A panto also needs a pair of lovers, and “a villain who wants to prevent them from getting together,” King said. “You have the hero or heroine who has to undertake both a spiritual and very often a physical journey, from a position of poverty to a position of gain. On the way, harking back to medieval morality plays, you have forces of evil and good fighting over the destiny of the protagonist.” In the tale, a young woman volunteers to help her destitute merchant father by working at the castle of the hideous Beast. Similarities to what is probably the best-known version of the story, Disney’s 1991 animated film, end there, more or less. Instead, King draws on the 18th-century tale written by French novelist Gabrielle-Suzanne Barbot de Villeneuve. Challenges in adapting the story to the panto form included fitting everything into a digestible length. We work very hard to bring our plays in under two hours,” she said. This is done both for the sake of the younger audience members, as well as adults with attention spans not adapted to three to four hours, the lengths to which pantos could run a century ago.

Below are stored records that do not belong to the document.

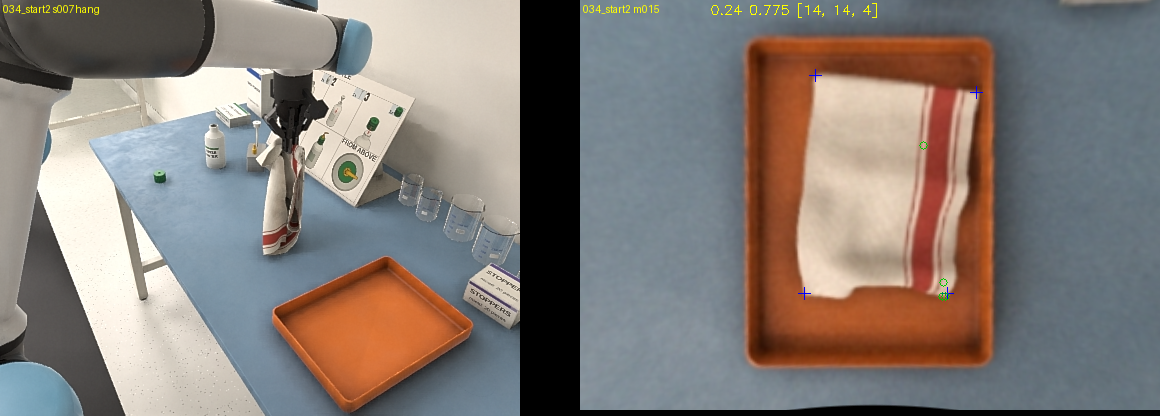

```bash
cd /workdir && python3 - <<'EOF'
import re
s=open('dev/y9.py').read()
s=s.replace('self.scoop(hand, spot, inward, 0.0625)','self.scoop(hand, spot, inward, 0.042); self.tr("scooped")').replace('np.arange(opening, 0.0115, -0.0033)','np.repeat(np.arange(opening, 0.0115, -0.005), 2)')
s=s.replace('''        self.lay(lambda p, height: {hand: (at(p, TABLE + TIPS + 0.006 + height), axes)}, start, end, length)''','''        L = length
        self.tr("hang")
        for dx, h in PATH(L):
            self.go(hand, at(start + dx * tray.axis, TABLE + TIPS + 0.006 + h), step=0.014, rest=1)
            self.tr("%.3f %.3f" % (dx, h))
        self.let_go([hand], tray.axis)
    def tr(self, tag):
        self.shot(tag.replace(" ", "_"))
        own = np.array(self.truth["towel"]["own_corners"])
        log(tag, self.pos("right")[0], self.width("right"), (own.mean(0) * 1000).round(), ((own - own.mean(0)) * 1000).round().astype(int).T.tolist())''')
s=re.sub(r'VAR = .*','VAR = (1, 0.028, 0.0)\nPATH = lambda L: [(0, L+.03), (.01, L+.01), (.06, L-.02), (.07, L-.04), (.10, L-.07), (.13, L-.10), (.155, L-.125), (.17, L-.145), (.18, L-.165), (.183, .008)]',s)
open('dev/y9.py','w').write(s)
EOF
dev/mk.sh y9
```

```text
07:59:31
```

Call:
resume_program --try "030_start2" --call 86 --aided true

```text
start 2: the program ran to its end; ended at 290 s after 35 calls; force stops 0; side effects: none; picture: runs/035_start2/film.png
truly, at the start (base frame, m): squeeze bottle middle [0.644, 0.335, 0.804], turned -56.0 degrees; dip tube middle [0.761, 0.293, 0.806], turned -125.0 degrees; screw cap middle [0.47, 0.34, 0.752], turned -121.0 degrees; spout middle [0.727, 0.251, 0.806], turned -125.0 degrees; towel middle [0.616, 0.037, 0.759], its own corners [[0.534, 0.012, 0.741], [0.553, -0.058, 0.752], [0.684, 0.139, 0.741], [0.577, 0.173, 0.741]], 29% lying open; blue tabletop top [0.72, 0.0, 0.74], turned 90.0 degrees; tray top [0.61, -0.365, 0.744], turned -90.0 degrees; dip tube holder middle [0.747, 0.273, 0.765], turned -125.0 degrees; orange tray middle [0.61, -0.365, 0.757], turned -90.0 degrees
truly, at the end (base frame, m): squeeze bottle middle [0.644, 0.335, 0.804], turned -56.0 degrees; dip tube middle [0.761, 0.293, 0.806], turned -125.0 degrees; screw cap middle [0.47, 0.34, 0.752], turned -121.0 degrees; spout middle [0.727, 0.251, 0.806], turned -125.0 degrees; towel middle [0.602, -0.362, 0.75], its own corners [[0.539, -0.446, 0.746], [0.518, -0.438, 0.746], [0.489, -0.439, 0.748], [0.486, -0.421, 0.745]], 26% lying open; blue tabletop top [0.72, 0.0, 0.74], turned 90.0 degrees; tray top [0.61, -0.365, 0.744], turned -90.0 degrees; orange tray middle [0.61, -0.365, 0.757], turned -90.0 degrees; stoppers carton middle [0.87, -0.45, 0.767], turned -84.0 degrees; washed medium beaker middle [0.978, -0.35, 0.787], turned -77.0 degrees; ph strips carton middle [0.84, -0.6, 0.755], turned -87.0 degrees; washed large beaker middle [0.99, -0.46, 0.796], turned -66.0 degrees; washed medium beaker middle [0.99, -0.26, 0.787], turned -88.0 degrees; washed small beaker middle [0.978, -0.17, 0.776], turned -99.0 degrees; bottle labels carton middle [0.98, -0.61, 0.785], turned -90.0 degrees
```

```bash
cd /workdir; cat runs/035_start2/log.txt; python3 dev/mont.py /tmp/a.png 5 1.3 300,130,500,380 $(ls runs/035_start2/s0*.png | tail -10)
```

Besides story motifs, pantos have stock roles. For King’s Beauty and the Beast, the Idle Jack — whose role is to interact with the kids in the audience — is played by Stephen Elcheshen. Alan Cedargreen plays the Dame (here, named Frau Schackenbacken), a panto role traditionally performed by a man in a dress — though “it’s not a drag act,” said King. “It’s very different.” Like King, Cedargreen grew up in England knowing panto. “There’s a style of playing real panto that you need to know, I can’t put it into words — it’s an intangible. And he has that,” said King.

The main villain is played by Kerri Norris who, like Cedargreen, is a longtime player with the Royal Canadian Theatre Company. Norris is also the company’s costumer. Good and evil are represented by the fairy and the demon. “They’re the motivators,” King said. This year the demon is her son, James King; the fairy queen is played by Jacqueline Koenig. Crystal Weltzin plays the Beauty, Isabella. Jacqueline Bruce plays the Beast, who fills the panto role of Principal Boy, representing the personification of pure romantic love. In a tradition dating to the 18th century, Bruce wears tights — fishnet — and high heels. “Instead of a monstrous beast, we’re using a very stylized, elegant beast,” King said.

The panto begins with a prologue to explain how the Beast came to be the Beast — while hunting in the forest, he is very rude to a witch, who causes the transformation. “So he kind of looks like a stag that he might have been hunting. I really like that idea — it’s very elegant, but still not human.” Along with fairy-tale elements, this Beauty and the Beast contains references to contemporary events. “That tradition dates from the turn of the 19th into the 20th century, when a lot of East End of London musical turns were invited to come and join panto,” King said. “They used it as a platform to air their social ills and grievances. We do that too, though we’re not as serious about it. Obviously, Trump is in there. We try to be even-handed and hit on all major parties equally, but there are some targets you’ve just got to hit.”